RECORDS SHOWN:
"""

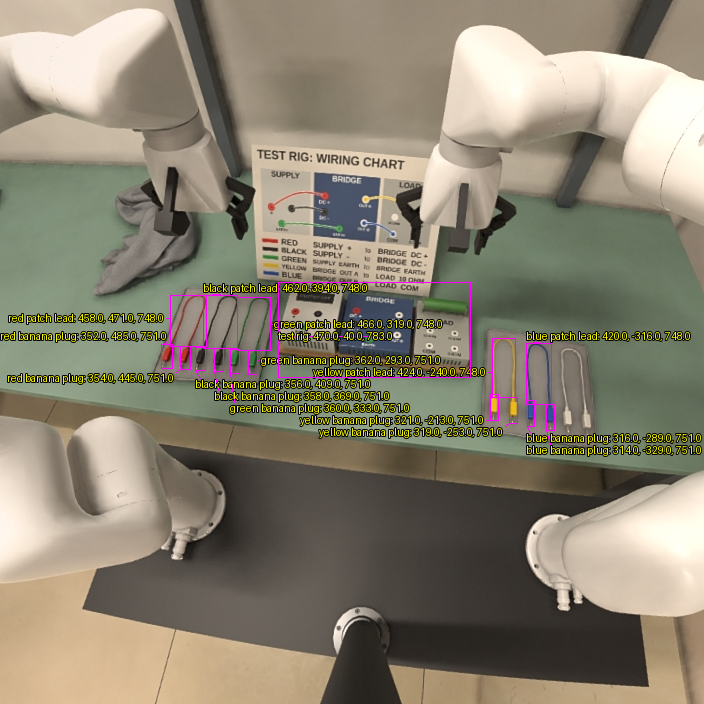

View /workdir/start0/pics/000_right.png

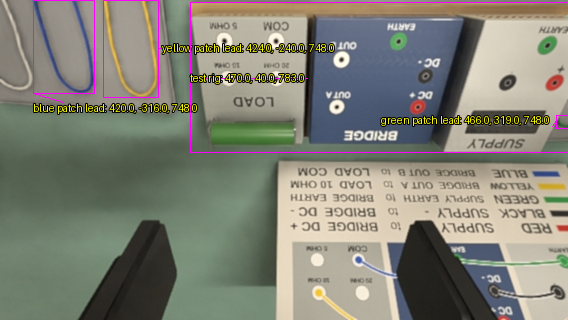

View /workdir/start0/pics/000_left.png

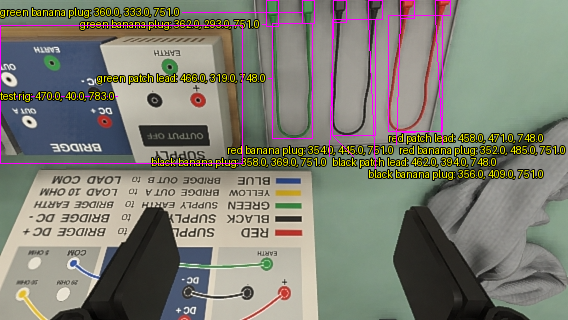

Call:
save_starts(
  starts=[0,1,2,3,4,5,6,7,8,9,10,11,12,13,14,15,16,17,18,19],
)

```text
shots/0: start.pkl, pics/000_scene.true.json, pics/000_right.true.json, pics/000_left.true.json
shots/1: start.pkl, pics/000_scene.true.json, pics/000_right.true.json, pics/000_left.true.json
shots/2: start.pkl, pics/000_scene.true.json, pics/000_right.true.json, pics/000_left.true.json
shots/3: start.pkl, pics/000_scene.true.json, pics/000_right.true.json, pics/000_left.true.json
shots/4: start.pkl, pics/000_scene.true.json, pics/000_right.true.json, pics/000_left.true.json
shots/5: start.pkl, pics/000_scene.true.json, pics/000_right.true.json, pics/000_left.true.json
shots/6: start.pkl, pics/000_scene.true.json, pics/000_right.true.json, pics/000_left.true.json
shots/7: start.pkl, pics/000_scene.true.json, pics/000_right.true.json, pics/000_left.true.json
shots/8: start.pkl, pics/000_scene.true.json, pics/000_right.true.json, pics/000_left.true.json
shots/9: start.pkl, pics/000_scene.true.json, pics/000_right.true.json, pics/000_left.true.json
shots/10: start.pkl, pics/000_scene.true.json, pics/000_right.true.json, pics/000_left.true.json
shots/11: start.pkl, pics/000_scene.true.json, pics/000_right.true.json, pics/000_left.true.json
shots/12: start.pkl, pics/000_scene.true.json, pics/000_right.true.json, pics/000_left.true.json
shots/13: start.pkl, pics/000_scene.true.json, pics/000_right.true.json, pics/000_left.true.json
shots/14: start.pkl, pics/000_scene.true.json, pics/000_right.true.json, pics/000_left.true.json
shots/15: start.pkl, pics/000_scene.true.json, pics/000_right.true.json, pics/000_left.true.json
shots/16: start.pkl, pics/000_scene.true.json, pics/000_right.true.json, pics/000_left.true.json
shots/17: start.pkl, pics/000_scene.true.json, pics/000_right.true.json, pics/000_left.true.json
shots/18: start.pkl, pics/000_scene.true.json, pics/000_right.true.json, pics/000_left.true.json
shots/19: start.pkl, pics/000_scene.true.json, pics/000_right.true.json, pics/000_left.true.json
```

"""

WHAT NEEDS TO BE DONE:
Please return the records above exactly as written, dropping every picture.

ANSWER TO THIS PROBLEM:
View /workdir/start0/pics/000_right.png


View /workdir/start0/pics/000_left.png


Call:
save_starts(
  starts=[0,1,2,3,4,5,6,7,8,9,10,11,12,13,14,15,16,17,18,19],
)

```text
shots/0: start.pkl, pics/000_scene.true.json, pics/000_right.true.json, pics/000_left.true.json
shots/1: start.pkl, pics/000_scene.true.json, pics/000_right.true.json, pics/000_left.true.json
shots/2: start.pkl, pics/000_scene.true.json, pics/000_right.true.json, pics/000_left.true.json
shots/3: start.pkl, pics/000_scene.true.json, pics/000_right.true.json, pics/000_left.true.json
shots/4: start.pkl, pics/000_scene.true.json, pics/000_right.true.json, pics/000_left.true.json
shots/5: start.pkl, pics/000_scene.true.json, pics/000_right.true.json, pics/000_left.true.json
shots/6: start.pkl, pics/000_scene.true.json, pics/000_right.true.json, pics/000_left.true.json
shots/7: start.pkl, pics/000_scene.true.json, pics/000_right.true.json, pics/000_left.true.json
shots/8: start.pkl, pics/000_scene.true.json, pics/000_right.true.json, pics/000_left.true.json
shots/9: start.pkl, pics/000_scene.true.json, pics/000_right.true.json, pics/000_left.true.json
shots/10: start.pkl, pics/000_scene.true.json, pics/000_right.true.json, pics/000_left.true.json
shots/11: start.pkl, pics/000_scene.true.json, pics/000_right.true.json, pics/000_left.true.json
shots/12: start.pkl, pics/000_scene.true.json, pics/000_right.true.json, pics/000_left.true.json
shots/13: start.pkl, pics/000_scene.true.json, pics/000_right.true.json, pics/000_left.true.json
shots/14: start.pkl, pics/000_scene.true.json, pics/000_right.true.json, pics/000_left.true.json
shots/15: start.pkl, pics/000_scene.true.json, pics/000_right.true.json, pics/000_left.true.json
shots/16: start.pkl, pics/000_scene.true.json, pics/000_right.true.json, pics/000_left.true.json
shots/17: start.pkl, pics/000_scene.true.json, pics/000_right.true.json, pics/000_left.true.json
shots/18: start.pkl, pics/000_scene.true.json, pics/000_right.true.json, pics/000_left.true.json
shots/19: start.pkl, pics/000_scene.true.json, pics/000_right.true.json, pics/000_left.true.json
```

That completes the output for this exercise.